Stanley CHOW was appointed as an Independent Non-executive Director of the Company on 6 February 2015. Mr. Chow has over 21 years of experience as a corporate lawyer in Hong Kong and Canada, including more than 18 years of expertise in dealing with the Stock Exchange's Listing Rules during his time in private practice and as a senior manager at the Stock Exchange's Listing Division. Mr. Chow was a partner in the Hong Kong office of Latham & Watkins, an international law firm, from March 2009 to February 2014. Prior to joining Latham & Watkins, Mr. Chow practised law with Allen & Overy, from November 1996 to January 2009 where he was a partner in its Hong Kong office for over 8 years. As a corporate lawyer in Hong Kong, Mr. Chow has advised on a broad range of corporate finance and mergers and acquisitions transactions. Prior to his time in private practice, he was a senior manager in the Stock Exchange's Listing Division from May 1995 to October 1996 and also practised law with Canadian law firms in Hong Kong and Canada. Mr. Chow is a member of The Law Society of Hong Kong's Company Law Committee and was admitted as a solicitor in Hong Kong in 1995 and in England and Wales in 1994. He was also admitted as a barrister and solicitor in British Columbia, Canada in 1994 and in Ontario, Canada in 1991. Mr. Chow graduated from Queen's University, Canada with a Bachelor of Commerce (Honours) Degree and holds a Juris Doctor from the University of Toronto, Canada.
Quinn Yee Kwan LAW, SBS, JP
Independent Non-executive Director
Quinn Yee Kwan LAW, SBS, JP, was appointed as an Independent Non-executive Director of the Company on 6 February 2015. Mr.

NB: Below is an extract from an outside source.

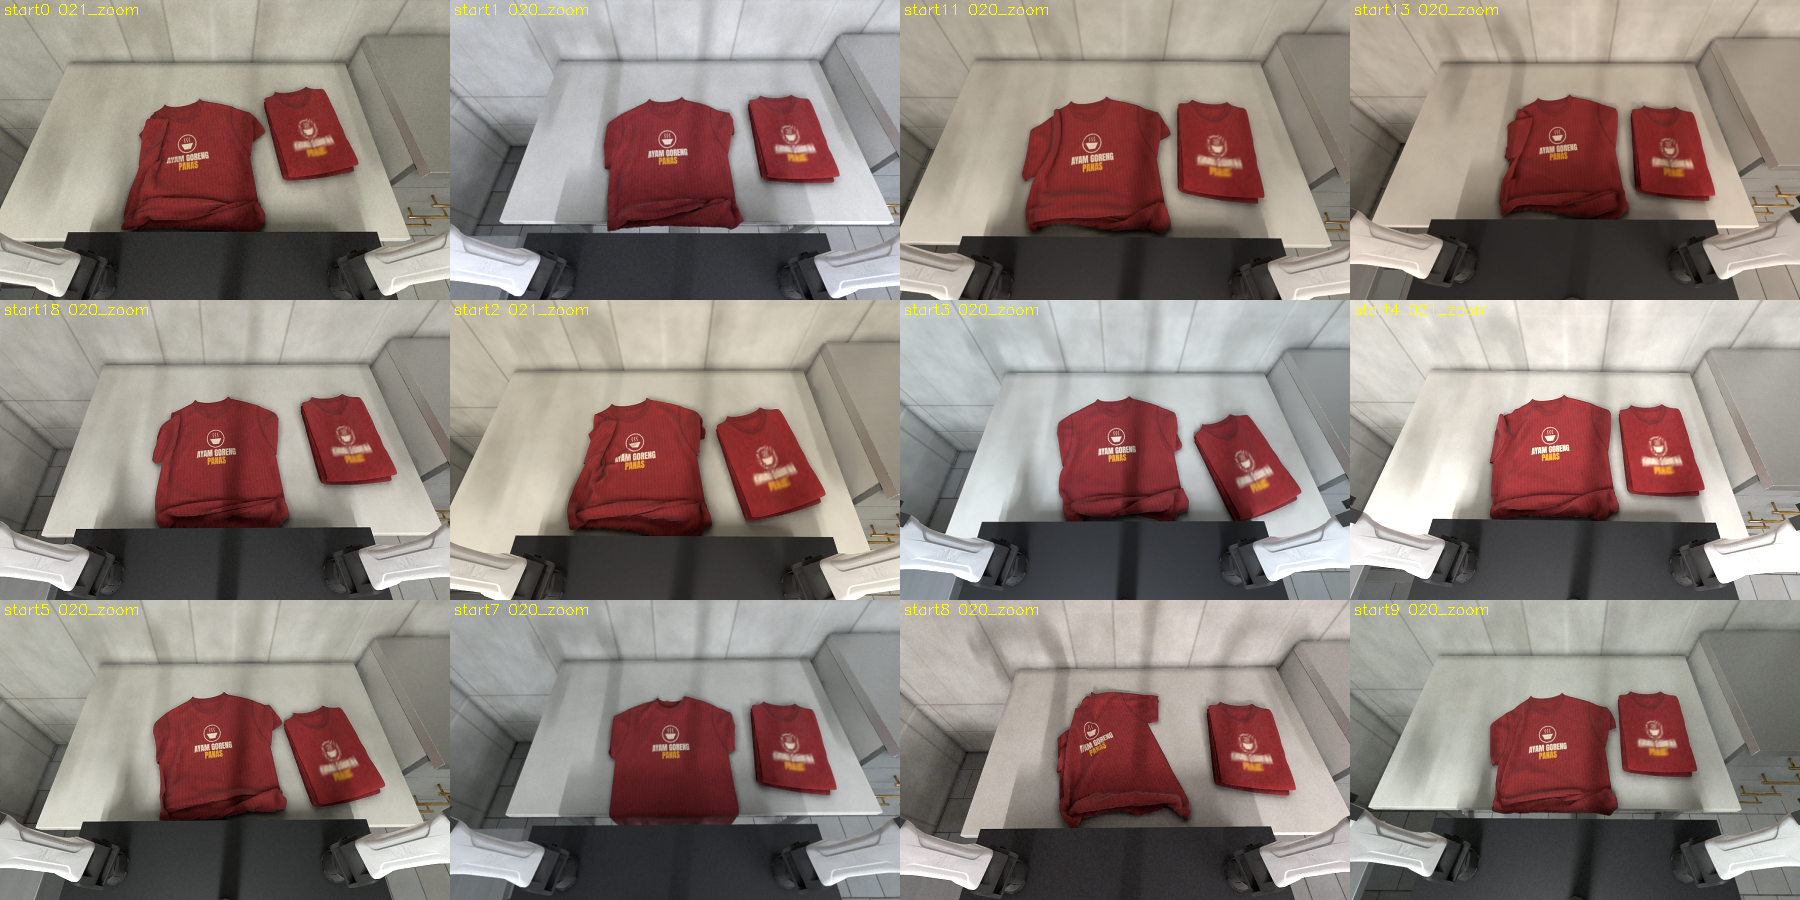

Law currently serves as the Deputy Chairman of Professional Conduct Committee of the Hong Kong Institute of Certified Public Accountants, and is an advisor of the Hong Kong Business Accountants Association.
Quinn Yee Kwan LAW, SBS, JP, was appointed as an Independent Non-executive Director of the Company on 6 February 2015. Mr. Law currently serves as the Deputy Chairman of Professional Conduct Committee of the Hong Kong Institute of Certified Public Accountants, and is an advisor of the Hong Kong Business Accountants Association which he was previously the Director and the Vice President of such Association. Mr. Law is currently an Independent Nonexecutive Director of Bank of Tianjin Co., Ltd. (stock code:1578) and ENN Energy Holdings Limited (stock code: 2688), both of which are listed on the Main Board of the Stock Exchange. From 1 August 2012 to 31 July 2018, Mr. Law was a council member cum Audit Committee Chairman at the Hong Kong University of Science and Technology. From 1 March 2008 to 28 February 2013, Mr. Law was the Deputy Chairman and the Managing Director of the Urban Renewal Authority, a statutory organisation in Hong Kong. Mr. Law is a Fellow of the Hong Kong Institute of Certified Public Accountants and is also a Fellow of the Association of Chartered Certified Accountants. He was admitted as an Associate of the Institute of Chartered Secretaries and Administrators on 11 November 1980. In view of Mr. Law’s experience in reviewing or analysing audited financial statements of private and public companies, the Directors believe that Mr. Law has the appropriate accounting or related financial management expertise for the purposes of Rule 3.10 of the Listing Rules.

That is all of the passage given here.